Ilusão monetária
Economia

Ilusão monetária


Os 17 leitores já devem ter percebido minhas obsessões. Uma delas é a implicância com a “análise” econômica que desrespeita os dados. Não são poucos os que formulam uma hipótese sem se dar ao trabalho de verificar se os sinais da realidade exterior correspondem minimamente ao que se passa na mente torturada do analista. Exemplos abundam, da “desindustrialização precoce” à prevenção da crise pela manutenção de saldos positivos em conta corrente, todos devidamente desmentidos pelos fatos.

Em face deste histórico não é possível alegar surpresa quando heterodoxos tecem loas ao modelo macroeconômico argentino, supostamente uma alternativa “chinesa” à estratégia brasileira. Tal política se caracterizaria pela manutenção da taxa real de câmbio num nível “competitivo”, política que conseguiria, clama-se, superar a restrição de poupança doméstica. Não é também surpreendente notar que, mais uma vez, a distância entre hipótese e realidade tenha que ser medida em parsecs.
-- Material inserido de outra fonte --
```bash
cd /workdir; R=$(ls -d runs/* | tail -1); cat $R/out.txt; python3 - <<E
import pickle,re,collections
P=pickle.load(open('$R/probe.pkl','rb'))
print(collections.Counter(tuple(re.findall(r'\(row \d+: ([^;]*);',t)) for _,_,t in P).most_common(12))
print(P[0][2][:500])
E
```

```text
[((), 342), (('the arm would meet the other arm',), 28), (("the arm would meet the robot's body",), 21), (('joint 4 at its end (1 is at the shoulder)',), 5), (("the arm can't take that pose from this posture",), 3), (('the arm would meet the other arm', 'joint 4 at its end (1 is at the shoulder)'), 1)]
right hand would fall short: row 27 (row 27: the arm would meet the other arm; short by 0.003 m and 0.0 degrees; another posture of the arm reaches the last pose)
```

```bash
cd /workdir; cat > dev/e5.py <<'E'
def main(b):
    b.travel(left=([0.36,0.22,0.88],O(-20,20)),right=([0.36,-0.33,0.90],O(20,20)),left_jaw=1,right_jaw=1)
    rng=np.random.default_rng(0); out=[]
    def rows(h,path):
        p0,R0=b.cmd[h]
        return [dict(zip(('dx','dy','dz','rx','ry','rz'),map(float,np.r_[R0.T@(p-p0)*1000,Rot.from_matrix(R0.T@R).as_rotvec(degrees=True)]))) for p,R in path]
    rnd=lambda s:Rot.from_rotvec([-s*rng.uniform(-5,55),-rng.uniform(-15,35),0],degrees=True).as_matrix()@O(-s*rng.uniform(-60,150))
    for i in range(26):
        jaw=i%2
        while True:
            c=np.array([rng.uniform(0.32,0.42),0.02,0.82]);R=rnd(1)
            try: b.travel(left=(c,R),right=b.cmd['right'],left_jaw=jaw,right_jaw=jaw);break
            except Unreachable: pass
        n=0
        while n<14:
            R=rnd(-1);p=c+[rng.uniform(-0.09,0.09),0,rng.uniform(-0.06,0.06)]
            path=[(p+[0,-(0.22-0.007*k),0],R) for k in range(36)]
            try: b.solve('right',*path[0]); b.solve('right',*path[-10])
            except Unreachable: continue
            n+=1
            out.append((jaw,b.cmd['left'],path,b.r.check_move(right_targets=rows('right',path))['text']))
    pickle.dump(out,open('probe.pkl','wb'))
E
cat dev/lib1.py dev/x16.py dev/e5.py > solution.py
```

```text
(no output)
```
De fato, a política do BCRA tem sido, há muito, manter a taxa de câmbio num patamar aproximadamente constante, corrigindo-a periodicamente. Tomando arbitrariamente como base a taxa média de câmbio de 2003 (a escolha do período é irrelevante), observa-se no gráfico uma quase fixação do câmbio desde aquele momento. Comparado ao segundo trimestre de 2003, quando a moeda se estabilizou após o descontrole de 2002, o câmbio desvalorizou-se 8%, refletindo precisamente o regime monetário-cambial adotado pelo país.

No entanto, a inflação não desapareceu. O deflator do PIB (disponível até o terceiro trimestre de 2008) mostra a inflação na casa de dois dígitos desde meados de 2005 e em torno de 20% ao ano nos últimos quatro trimestres. Ajustando-se a taxa de câmbio à diferença entre a inflação argentina e americana vê-se que a aparente estabilidade da taxa de câmbio nominal oculta forte valorização real da moeda, da ordem de 22%, entre o segundo trimestre de 2003 e o terceiro trimestre de 2008.

Consistente com a apreciação cambial, a demanda doméstica cresce 1,7% ao ano à frente do PIB desde o final de 2003 (ambos medidos a preços constantes, dado que não é possível usar os dados a preços correntes sem esbarrar em problemas sérios no caso de países com inflação elevada). Assim, ao início de 2003 a demanda doméstica correspondia a pouco mais de 91% do PIB, enquanto no terceiro trimestre do ano passado já superava o PIB em 0,7%. O investimento aumentou (de 12% para 23% do PIB no período), tendo, porém, como contrapartida a queda de 8% do PIB do saldo em conta corrente, o resto financiado pela queda do consumo do governo (esta sim, a lição que poderíamos aprender).

A evidência, portanto, refuta as teses sobre competitividade cambial e aumento da poupança. A “análise” repousa sobre dados que simplesmente desconsideram os efeitos da inflação sobre a competitividade externa e contas nacionais. Fingir que a inflação não existe é cômodo, mas resulta em ilusões que não resistem a um pouco de rigor no tratamento dos números.



(Publicado 4/Fev/2009)

P.S. No gráfico original a legenda estava trocada. Agradeço ao Gabriel Gava que não apenas percebeu o problema, como ainda mandou uma versão correta.